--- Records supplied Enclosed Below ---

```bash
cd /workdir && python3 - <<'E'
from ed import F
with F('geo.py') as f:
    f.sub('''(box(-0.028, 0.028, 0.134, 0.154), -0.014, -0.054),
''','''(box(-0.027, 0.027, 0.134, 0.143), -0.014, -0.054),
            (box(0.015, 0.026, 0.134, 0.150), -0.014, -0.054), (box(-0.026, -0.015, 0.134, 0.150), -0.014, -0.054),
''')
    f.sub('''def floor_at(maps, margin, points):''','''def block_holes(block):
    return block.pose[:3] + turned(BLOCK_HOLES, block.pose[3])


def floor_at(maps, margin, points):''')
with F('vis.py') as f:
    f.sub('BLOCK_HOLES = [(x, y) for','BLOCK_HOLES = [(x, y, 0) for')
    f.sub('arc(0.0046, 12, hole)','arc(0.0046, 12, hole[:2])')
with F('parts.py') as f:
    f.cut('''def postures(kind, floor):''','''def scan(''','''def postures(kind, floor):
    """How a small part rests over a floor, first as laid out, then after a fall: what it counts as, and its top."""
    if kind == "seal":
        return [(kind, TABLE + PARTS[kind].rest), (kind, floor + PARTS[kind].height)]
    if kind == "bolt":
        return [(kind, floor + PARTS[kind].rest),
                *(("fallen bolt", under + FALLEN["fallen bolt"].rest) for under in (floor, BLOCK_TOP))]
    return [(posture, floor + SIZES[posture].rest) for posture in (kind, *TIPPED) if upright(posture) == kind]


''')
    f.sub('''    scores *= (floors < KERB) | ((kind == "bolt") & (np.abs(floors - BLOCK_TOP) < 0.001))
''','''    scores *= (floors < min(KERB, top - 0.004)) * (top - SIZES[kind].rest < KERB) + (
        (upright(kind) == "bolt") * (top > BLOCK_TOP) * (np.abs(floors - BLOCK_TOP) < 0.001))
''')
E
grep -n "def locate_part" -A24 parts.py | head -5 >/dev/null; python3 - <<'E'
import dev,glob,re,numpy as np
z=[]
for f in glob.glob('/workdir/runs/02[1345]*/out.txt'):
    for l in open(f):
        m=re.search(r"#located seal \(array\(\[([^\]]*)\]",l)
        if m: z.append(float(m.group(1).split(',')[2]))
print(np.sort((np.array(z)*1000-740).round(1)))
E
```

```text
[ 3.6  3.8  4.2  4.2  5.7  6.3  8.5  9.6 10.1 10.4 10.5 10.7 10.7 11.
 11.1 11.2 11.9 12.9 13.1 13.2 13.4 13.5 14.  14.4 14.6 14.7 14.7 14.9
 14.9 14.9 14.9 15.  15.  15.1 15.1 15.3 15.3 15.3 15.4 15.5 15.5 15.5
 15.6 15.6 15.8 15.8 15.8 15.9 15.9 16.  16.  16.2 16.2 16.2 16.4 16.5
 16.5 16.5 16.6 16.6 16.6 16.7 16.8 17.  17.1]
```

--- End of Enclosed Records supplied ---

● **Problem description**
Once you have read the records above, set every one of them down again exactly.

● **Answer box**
```bash
cd /workdir && python3 - <<'E'
from ed import F
with F('geo.py') as f:
    f.sub('''(box(-0.028, 0.028, 0.134, 0.154), -0.014, -0.054),
''','''(box(-0.027, 0.027, 0.134, 0.143), -0.014, -0.054),
            (box(0.015, 0.026, 0.134, 0.150), -0.014, -0.054), (box(-0.026, -0.015, 0.134, 0.150), -0.014, -0.054),
''')
    f.sub('''def floor_at(maps, margin, points):''','''def block_holes(block):
    return block.pose[:3] + turned(BLOCK_HOLES, block.pose[3])


def floor_at(maps, margin, points):''')
with F('vis.py') as f:
    f.sub('BLOCK_HOLES = [(x, y) for','BLOCK_HOLES = [(x, y, 0) for')
    f.sub('arc(0.0046, 12, hole)','arc(0.0046, 12, hole[:2])')
with F('parts.py') as f:
    f.cut('''def postures(kind, floor):''','''def scan(''','''def postures(kind, floor):
    """How a small part rests over a floor, first as laid out, then after a fall: what it counts as, and its top."""
    if kind == "seal":
        return [(kind, TABLE + PARTS[kind].rest), (kind, floor + PARTS[kind].height)]
    if kind == "bolt":
        return [(kind, floor + PARTS[kind].rest),
                *(("fallen bolt", under + FALLEN["fallen bolt"].rest) for under in (floor, BLOCK_TOP))]
    return [(posture, floor + SIZES[posture].rest) for posture in (kind, *TIPPED) if upright(posture) == kind]


''')
    f.sub('''    scores *= (floors < KERB) | ((kind == "bolt") & (np.abs(floors - BLOCK_TOP) < 0.001))
''','''    scores *= (floors < min(KERB, top - 0.004)) * (top - SIZES[kind].rest < KERB) + (
        (upright(kind) == "bolt") * (top > BLOCK_TOP) * (np.abs(floors - BLOCK_TOP) < 0.001))
''')
E
grep -n "def locate_part" -A24 parts.py | head -5 >/dev/null; python3 - <<'E'
import dev,glob,re,numpy as np
z=[]
for f in glob.glob('/workdir/runs/02[1345]*/out.txt'):
    for l in open(f):
        m=re.search(r"#located seal \(array\(\[([^\]]*)\]",l)
        if m: z.append(float(m.group(1).split(',')[2]))
print(np.sort((np.array(z)*1000-740).round(1)))
E
```

```text
[ 3.6  3.8  4.2  4.2  5.7  6.3  8.5  9.6 10.1 10.4 10.5 10.7 10.7 11.
 11.1 11.2 11.9 12.9 13.1 13.2 13.4 13.5 14.  14.4 14.6 14.7 14.7 14.9
 14.9 14.9 14.9 15.  15.  15.1 15.1 15.3 15.3 15.3 15.4 15.5 15.5 15.5
 15.6 15.6 15.8 15.8 15.8 15.9 15.9 16.  16.  16.2 16.2 16.2 16.4 16.5
 16.5 16.5 16.6 16.6 16.6 16.7 16.8 17.  17.1]
```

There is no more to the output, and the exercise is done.